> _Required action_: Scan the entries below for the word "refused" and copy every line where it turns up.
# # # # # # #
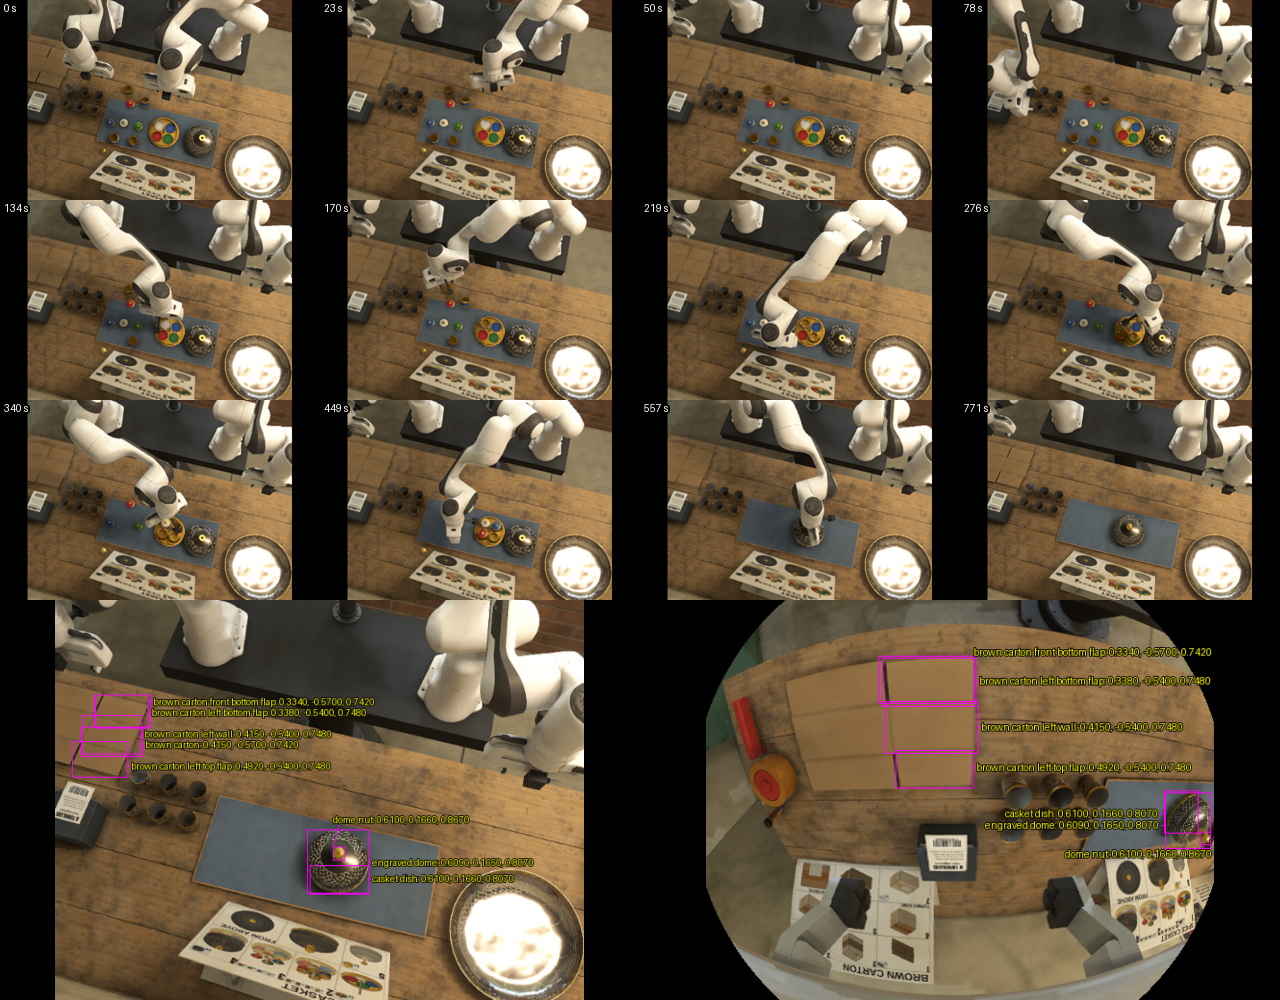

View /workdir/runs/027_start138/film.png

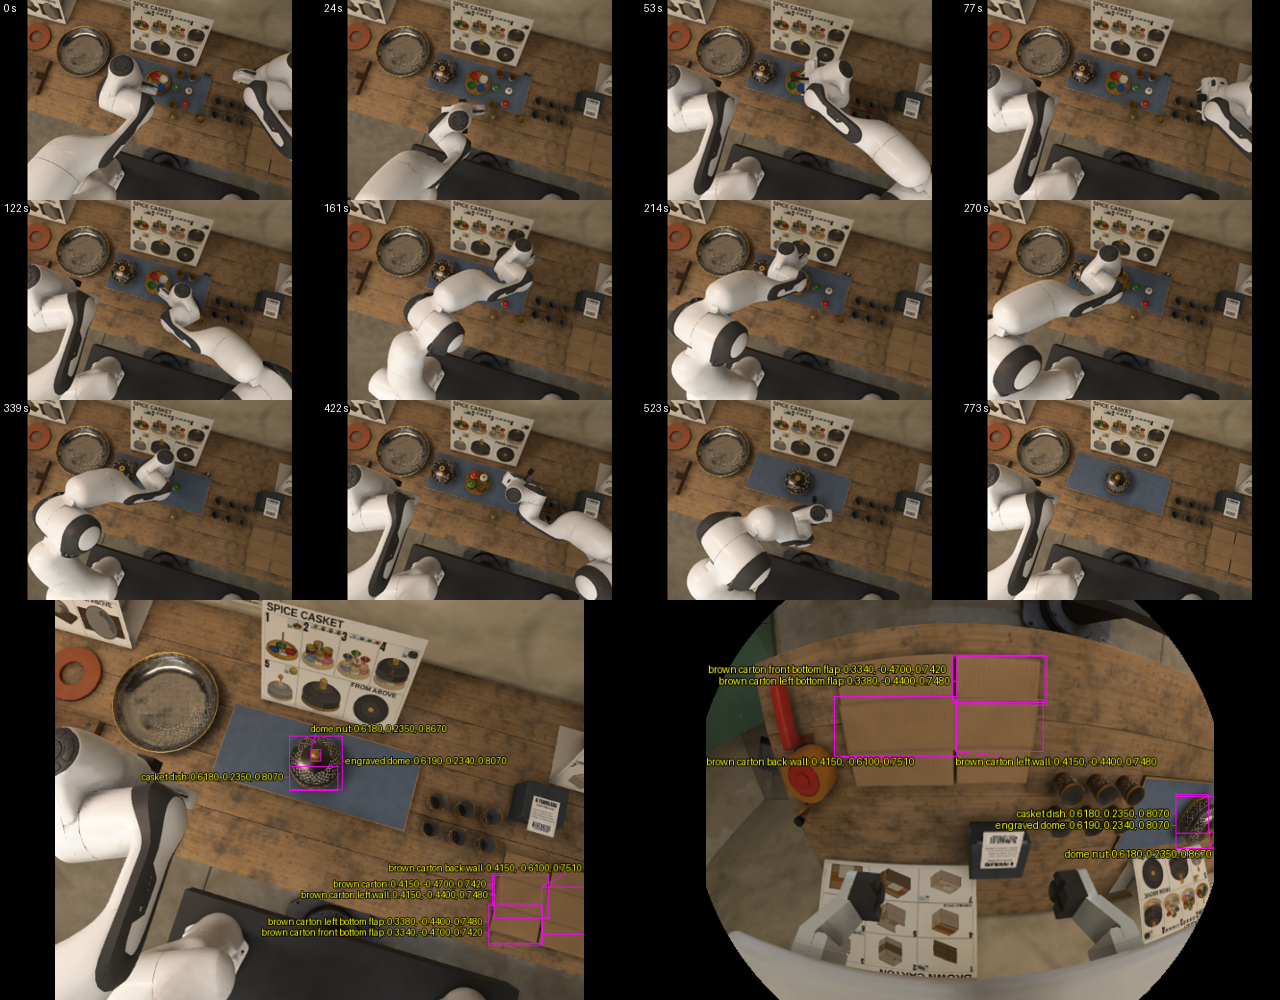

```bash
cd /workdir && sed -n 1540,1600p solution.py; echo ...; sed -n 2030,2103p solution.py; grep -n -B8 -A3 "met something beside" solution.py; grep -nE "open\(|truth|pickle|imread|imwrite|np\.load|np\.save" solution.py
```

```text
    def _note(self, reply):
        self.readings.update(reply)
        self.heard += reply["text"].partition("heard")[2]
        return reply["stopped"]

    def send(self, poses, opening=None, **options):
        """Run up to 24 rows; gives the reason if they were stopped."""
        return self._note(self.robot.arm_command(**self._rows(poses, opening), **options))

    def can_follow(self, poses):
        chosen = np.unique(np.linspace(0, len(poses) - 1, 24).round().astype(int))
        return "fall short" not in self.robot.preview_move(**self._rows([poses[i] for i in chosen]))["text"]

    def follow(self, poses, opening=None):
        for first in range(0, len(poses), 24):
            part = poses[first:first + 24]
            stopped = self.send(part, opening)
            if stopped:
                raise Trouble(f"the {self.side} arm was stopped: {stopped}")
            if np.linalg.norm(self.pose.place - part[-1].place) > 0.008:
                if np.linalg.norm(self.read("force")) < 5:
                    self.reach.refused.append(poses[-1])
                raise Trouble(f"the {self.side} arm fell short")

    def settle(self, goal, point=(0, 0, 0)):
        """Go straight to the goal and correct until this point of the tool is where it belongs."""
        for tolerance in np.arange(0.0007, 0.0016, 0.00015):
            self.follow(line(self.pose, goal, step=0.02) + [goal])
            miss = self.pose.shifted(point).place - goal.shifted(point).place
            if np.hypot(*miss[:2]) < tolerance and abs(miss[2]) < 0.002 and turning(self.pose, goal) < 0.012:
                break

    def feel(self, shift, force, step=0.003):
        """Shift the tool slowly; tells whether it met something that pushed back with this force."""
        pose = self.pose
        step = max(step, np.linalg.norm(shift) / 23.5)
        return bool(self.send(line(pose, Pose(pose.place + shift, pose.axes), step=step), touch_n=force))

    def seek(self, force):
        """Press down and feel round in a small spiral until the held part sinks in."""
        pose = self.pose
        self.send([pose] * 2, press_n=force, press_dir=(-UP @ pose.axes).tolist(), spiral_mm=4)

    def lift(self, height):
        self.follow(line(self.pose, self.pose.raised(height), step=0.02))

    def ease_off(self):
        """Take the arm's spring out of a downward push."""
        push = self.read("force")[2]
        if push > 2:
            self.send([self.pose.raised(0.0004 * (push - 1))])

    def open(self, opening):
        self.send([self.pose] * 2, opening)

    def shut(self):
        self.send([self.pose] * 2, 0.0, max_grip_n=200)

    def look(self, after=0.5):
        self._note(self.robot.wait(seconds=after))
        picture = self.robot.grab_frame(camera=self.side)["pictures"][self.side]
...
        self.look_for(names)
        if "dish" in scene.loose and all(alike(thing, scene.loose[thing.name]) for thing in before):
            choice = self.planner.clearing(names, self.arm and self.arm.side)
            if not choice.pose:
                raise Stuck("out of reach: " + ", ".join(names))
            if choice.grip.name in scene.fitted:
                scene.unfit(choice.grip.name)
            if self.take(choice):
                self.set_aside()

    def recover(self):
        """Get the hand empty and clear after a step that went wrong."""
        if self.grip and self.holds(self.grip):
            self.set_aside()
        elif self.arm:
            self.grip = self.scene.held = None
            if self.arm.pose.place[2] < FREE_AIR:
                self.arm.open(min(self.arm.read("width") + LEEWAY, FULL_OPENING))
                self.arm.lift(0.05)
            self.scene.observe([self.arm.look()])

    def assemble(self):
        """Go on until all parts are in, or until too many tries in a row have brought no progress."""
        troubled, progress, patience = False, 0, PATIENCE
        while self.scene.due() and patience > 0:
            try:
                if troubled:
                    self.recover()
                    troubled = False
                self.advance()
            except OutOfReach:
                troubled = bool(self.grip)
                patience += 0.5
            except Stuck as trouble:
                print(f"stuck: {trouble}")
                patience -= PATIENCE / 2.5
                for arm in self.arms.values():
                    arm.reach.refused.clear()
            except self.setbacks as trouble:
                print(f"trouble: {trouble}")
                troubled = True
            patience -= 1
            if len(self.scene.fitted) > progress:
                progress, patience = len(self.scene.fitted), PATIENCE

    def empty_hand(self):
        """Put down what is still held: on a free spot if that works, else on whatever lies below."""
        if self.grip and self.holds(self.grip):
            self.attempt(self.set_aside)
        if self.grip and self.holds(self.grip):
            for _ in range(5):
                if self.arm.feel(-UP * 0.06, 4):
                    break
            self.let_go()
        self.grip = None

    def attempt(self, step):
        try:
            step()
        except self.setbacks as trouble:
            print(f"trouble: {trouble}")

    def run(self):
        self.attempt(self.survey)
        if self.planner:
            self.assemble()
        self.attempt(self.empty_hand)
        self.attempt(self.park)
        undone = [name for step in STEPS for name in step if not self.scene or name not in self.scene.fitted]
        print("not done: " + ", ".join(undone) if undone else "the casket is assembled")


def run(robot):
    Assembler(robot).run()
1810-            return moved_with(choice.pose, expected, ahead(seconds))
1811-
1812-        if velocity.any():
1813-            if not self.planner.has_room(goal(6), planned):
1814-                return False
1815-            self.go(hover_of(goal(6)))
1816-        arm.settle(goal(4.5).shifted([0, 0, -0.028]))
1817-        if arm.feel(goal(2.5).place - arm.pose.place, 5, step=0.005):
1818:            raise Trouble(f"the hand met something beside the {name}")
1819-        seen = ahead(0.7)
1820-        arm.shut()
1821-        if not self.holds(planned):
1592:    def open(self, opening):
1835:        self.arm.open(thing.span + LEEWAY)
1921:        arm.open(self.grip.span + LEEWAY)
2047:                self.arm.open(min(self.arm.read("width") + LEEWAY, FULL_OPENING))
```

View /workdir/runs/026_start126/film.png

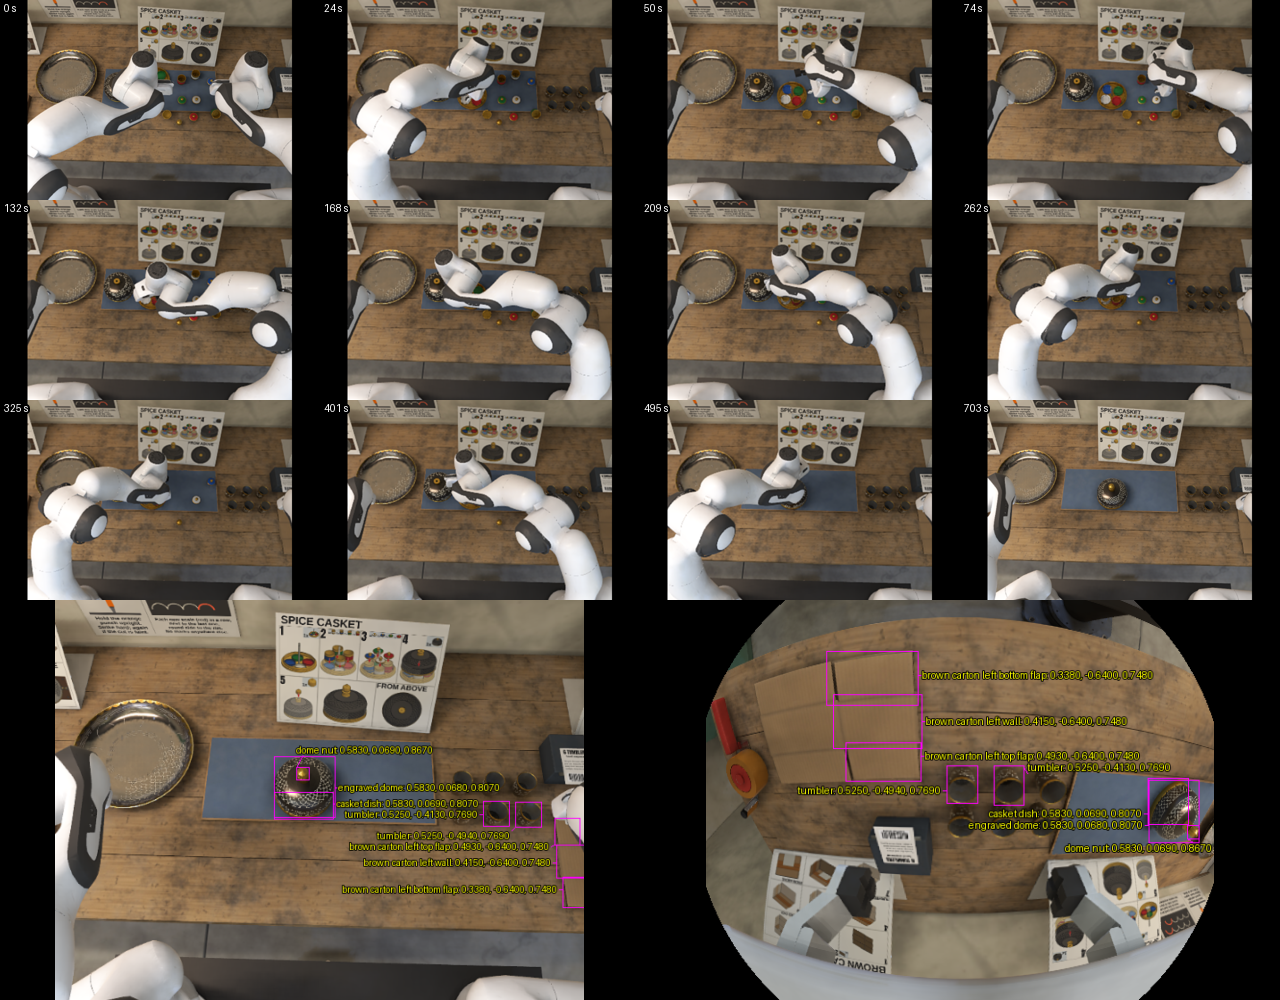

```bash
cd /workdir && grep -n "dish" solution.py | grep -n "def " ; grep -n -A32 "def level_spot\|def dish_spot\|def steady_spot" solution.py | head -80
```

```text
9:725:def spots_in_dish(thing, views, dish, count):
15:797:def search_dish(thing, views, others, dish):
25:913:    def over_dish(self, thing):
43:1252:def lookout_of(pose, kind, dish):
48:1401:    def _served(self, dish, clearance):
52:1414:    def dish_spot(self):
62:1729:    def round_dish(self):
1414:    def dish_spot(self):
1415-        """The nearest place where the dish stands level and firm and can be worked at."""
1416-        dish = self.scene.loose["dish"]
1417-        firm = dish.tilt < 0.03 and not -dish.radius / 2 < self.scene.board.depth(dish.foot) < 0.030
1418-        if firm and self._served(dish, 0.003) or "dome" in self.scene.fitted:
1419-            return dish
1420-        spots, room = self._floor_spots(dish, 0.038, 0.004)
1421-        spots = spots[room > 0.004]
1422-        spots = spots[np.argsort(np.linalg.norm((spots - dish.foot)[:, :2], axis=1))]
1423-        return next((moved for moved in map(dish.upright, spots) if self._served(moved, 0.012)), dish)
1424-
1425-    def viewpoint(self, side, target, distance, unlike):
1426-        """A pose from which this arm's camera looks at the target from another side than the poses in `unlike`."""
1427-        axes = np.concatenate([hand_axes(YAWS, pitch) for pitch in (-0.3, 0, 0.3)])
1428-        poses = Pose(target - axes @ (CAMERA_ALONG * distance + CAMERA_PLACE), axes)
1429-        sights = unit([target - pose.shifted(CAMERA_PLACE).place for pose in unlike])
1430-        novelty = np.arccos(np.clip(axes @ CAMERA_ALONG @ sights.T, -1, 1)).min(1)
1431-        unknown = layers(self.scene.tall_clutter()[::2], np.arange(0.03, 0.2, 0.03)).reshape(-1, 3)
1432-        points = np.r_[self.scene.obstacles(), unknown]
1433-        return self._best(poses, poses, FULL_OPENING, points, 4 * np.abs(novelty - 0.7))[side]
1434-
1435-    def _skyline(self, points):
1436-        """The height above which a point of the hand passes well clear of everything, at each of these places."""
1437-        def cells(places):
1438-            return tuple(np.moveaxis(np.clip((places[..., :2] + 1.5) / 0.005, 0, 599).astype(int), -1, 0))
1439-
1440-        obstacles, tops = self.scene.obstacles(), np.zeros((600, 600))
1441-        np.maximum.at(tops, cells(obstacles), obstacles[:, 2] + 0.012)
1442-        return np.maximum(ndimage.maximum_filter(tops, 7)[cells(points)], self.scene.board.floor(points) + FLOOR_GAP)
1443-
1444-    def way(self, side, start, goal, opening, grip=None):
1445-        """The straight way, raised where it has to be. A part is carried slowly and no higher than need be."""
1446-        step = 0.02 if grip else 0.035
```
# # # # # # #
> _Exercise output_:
                    self.reach.refused.append(poses[-1])
                    arm.reach.refused.clear()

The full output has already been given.